Ryan is broken.
Damaged beyond repair. Angry and hostile toward everyone around him. Everyone but me. It makes no sense. We're strangers. We barely know each other. But there's no denying the way I feel when I see him. The things I want when he touches me. He tells me those things are impossible. That the way I feel is wrong. That what I want will never happen. Can't happen. I should be afraid of him, but I'm not. I should stay away from him, but I can't. Because I know Ryan isn't as broken as he seems. He isn't as unreachable as he wants to be. And if he'd let me in, what we could be together could fix us both.
**GIVING GRACE**
I'm the broken Gilroy.
Or at least I was until Grace Faraday waltzed into my life with her mile-long legs, smart mouth, and quiet determination and decided I wasn't as far gone as everyone thought. She's trying to make something of her life. For herself. For her daughter, Molly.

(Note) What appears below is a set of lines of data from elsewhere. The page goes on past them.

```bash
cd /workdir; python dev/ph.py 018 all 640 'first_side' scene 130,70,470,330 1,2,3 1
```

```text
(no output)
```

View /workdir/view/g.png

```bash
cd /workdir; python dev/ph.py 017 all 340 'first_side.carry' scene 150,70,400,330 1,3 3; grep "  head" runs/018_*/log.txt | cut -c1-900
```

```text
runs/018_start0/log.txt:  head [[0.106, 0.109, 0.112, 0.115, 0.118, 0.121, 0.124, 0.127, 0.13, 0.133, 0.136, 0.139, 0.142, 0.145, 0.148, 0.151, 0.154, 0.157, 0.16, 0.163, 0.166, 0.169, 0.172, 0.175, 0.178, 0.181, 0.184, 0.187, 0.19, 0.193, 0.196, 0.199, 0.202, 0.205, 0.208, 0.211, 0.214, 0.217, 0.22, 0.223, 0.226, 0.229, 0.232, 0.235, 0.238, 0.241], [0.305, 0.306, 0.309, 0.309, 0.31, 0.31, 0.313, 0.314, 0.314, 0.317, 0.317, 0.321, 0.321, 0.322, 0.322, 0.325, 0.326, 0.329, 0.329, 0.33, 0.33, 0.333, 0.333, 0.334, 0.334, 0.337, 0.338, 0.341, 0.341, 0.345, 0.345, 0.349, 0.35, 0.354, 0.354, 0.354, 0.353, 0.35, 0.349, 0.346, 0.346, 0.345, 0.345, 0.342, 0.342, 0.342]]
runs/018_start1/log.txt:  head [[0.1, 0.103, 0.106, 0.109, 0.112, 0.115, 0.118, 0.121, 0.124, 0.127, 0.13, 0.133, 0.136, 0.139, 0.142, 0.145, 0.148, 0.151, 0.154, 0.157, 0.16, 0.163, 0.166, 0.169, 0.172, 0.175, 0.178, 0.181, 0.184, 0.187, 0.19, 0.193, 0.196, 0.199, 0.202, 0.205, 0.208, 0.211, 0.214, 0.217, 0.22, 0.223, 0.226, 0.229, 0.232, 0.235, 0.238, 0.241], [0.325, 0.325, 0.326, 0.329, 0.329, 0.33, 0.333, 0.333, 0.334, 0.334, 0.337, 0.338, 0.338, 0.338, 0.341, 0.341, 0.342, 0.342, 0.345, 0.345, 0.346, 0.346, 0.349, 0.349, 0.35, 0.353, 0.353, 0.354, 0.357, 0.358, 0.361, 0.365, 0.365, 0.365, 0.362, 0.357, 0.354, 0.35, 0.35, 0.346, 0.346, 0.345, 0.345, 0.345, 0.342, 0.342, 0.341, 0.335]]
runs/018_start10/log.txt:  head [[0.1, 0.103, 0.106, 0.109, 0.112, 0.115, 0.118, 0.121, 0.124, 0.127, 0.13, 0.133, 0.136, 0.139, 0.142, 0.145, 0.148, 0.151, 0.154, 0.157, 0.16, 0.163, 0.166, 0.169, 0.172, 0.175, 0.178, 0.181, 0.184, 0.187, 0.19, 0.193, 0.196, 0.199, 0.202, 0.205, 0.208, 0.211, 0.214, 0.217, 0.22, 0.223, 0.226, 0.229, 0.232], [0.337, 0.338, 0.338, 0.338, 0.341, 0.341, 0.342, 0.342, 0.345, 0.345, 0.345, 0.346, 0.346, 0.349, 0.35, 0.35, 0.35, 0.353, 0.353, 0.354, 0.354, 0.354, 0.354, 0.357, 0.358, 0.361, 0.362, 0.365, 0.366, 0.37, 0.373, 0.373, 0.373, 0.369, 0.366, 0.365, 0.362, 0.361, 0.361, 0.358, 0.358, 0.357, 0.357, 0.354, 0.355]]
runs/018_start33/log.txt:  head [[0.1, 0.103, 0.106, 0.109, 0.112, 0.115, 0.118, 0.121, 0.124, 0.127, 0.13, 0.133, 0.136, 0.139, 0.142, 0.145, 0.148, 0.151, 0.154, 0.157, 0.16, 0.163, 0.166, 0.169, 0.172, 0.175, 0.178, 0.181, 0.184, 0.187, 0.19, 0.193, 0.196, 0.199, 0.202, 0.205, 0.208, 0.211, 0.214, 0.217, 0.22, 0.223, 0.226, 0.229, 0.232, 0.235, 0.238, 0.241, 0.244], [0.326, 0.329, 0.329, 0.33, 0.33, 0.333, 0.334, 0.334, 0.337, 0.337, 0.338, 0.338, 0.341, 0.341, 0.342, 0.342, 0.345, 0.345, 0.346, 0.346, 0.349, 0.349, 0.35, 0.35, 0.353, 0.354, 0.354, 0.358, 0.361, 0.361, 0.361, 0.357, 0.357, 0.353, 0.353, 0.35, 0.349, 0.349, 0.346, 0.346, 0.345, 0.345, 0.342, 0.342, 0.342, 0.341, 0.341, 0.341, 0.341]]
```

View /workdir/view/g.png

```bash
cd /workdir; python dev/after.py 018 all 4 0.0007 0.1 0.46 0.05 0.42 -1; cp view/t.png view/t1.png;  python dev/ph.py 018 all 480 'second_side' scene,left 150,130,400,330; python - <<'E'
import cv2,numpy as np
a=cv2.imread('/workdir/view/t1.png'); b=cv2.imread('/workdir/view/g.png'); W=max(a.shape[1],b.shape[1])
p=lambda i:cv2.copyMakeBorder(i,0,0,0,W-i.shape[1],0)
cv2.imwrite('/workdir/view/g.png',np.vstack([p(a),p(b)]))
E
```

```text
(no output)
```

The last thing she needs is a washed-up soldier with a bum leg and a broken brain dragging her down, but the more I try to stay away from her, the deep her I sink. The more determined I become to save her from my bullsh*t, the faster I feel my resolve to do the right thing slip away. Maybe I am broken. Maybe I am beyond repair but Grace sees something in me. She makes me feel. Not like the man I used to be. She makes me feel like the man I should've been-could've been-if my life had been different. Grace is determined. She's stubborn. She won't give up on me. On us. All I know is I want her. I like the way she looks at me. The way she makes me feel, and I'm willing to do whatever I have to-be whoever she needs-in order to keep her.